Personal information
- Full name: Petros Konteon
- Date of birth: 9 May 1984 (age 42)
- Place of birth: Thessaloniki, Greece
- Height: 1.88 m (6 ft 2 in)
- Positions: Defender; midfielder;

Youth career
- –2002: PAOK

Senior career*
- Years: Team / Apps / (Gls)
- 2002–2005: PAOK / 7 / (0)
- 2004–2005: → Niki Volos (loan) / 25 / (7)
- 2006: Panserraikos / 9 / (0)
- 2006–2007: Diagoras / 25 / (2)
- 2007–2009: Olympiacos Volos / 32 / (2)
- 2010–2012: Pierikos / 66 / (9)
- 2012–2013: Doxa Drama / 30 / (1)
- 2013–2014: Iraklis / 25 / (1)
- 2014–2015: Chania / 18 / (3)
- 2015: PAS Lamia / 10 / (1)
- 2016: Panargiakos
- 2016–2018: APE Langada
- 2018–2020: Foinikas Polichni
- 2020–2021: Iraklis / 7 / (0)
- 2021–2022: Iraklis Ampelokipi

= Petros Konteon =

Greek footballer

Petros Konteon (Πέτρος Κοντέων; born 9 May 1984) is a Greek former footballer who played as a defender. He started his career with PAOK. He also had spells with Niki Volos, Panserraikos, Diagoras, Olympiacos Volos, Pierikos, Doxa Drama and Iraklis.

==Career==
Konteon was brought up from the academies of PAOK and started his professional career for PAOK in 2002. While in PAOK he was loaned out to Niki Volos, where he spent the 2004-2005 season. On 24 January 2006 Konteon signed for Panserraikos for 1.5 years, finally staying for a mere six months. After leaving Panserraikos he joined Diagoras for the 2006-07 season. In 2007, he signed for Olympiacos Volos from which he was released during the 2009 winter transfer window. He signed for Pierikos during the 2010 winter transfer window, where he spent 2.5 years making a total of 66 appearances for the club and scoring nine times.
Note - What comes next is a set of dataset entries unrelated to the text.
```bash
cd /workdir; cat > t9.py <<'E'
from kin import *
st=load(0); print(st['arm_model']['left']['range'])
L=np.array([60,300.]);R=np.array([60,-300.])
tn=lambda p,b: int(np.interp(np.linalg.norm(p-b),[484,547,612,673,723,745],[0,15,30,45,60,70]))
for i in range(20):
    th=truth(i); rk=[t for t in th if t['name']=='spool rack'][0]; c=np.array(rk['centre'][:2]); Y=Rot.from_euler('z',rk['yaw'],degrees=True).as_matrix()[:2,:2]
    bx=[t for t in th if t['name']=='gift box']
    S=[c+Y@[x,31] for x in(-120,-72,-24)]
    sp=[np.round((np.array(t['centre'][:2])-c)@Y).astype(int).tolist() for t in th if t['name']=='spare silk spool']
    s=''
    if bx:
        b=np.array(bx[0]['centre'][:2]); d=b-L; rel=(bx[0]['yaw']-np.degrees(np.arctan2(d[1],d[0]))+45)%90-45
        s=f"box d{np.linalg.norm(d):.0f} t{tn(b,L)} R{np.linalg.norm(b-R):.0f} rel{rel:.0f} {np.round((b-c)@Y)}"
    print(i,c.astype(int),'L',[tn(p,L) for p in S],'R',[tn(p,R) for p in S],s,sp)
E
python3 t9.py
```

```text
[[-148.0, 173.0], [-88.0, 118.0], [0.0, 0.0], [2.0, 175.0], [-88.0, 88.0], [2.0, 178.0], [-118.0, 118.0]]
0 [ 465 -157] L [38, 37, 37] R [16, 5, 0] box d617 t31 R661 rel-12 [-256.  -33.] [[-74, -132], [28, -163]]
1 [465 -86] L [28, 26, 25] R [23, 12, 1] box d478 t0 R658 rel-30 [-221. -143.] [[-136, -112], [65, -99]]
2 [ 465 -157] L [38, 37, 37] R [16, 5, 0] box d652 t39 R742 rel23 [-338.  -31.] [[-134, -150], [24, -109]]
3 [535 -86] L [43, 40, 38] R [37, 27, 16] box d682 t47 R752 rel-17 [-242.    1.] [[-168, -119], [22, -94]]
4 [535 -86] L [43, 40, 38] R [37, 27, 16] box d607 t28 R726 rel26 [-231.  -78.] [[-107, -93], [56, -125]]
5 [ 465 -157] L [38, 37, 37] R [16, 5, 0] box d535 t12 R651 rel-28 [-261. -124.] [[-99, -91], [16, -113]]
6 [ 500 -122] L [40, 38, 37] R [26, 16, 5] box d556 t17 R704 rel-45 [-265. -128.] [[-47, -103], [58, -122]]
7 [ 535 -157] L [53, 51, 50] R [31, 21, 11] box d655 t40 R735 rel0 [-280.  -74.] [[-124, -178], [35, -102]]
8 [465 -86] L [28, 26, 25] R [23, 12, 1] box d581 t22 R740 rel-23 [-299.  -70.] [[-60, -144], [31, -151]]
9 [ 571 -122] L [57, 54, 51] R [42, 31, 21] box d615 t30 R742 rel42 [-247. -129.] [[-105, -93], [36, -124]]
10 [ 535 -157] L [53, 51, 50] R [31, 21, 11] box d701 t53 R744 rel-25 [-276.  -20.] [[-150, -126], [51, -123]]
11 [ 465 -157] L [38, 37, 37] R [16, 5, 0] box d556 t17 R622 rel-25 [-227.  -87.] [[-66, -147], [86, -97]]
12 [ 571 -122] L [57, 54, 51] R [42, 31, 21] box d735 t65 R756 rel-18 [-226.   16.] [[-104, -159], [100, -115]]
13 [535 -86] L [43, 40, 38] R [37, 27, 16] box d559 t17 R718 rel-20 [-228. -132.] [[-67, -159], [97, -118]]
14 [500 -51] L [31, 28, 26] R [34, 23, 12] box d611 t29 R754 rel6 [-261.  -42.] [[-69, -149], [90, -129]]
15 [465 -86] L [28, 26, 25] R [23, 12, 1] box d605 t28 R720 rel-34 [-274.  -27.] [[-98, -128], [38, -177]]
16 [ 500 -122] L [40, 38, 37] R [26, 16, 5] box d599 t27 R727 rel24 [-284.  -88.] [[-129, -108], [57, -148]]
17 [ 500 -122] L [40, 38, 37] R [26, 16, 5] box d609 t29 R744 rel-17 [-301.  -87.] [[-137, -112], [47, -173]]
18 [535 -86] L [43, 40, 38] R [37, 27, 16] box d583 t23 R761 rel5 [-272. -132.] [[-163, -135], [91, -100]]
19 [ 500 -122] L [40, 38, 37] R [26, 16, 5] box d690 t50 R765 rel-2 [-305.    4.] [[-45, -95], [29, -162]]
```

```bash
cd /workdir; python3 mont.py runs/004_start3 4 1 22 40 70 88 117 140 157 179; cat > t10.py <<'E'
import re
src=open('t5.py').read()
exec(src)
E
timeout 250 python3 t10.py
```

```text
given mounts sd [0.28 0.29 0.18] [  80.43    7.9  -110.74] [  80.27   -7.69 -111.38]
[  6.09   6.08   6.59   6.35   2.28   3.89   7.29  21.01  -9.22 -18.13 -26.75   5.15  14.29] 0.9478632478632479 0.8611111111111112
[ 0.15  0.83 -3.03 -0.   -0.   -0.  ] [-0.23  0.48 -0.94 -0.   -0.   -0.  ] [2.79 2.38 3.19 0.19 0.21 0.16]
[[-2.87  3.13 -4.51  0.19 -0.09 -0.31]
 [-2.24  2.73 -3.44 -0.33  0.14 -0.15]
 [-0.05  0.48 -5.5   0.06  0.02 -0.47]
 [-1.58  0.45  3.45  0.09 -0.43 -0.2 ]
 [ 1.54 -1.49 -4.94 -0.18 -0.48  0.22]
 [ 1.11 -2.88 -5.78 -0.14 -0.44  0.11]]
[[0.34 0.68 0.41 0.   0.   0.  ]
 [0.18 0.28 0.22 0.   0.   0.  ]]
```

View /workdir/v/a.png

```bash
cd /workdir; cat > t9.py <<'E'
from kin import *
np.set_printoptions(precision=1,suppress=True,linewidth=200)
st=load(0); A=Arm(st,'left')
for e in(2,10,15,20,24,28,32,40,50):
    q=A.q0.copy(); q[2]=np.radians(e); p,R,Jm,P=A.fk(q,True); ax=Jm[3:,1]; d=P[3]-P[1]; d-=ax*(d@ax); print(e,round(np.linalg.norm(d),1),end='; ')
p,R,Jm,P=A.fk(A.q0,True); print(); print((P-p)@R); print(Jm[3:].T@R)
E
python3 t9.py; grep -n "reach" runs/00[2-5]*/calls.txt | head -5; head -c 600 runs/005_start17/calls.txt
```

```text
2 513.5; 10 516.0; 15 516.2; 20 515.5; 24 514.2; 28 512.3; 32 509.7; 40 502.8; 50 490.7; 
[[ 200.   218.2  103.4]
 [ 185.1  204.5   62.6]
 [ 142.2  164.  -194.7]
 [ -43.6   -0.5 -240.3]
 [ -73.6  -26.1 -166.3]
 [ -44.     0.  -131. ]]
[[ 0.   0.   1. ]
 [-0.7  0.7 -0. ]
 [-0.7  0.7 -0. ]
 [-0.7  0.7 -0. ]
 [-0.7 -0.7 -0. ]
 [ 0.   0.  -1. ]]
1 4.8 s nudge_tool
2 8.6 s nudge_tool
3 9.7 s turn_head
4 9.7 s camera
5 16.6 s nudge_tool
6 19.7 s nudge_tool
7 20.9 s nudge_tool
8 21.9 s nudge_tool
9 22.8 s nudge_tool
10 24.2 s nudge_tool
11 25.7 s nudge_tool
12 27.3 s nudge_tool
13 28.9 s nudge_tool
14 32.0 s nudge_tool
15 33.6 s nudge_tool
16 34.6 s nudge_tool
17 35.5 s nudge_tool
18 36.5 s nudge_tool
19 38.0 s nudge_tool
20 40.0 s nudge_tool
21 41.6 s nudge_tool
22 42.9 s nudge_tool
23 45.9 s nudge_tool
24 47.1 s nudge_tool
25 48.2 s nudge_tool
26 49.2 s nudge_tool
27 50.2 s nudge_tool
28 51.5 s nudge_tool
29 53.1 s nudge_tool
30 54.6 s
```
In the summer of 2012 he reached an agreement with Doxa Drama with which he spent the 2012-13 season. He was released from Doxa in the summer of 2013. On 15 July 2013 he signed an annual contract with Greek Football League club Iraklis. He made his debut for his new club in an away 1–0 loss against Vataniakos. He managed to score his first goal for the club in a 2–1 home win against Aiginiakos. He finished the season appearing in 25 matches and scoring 1 goal. On 11 July 2014 he signed for Chania.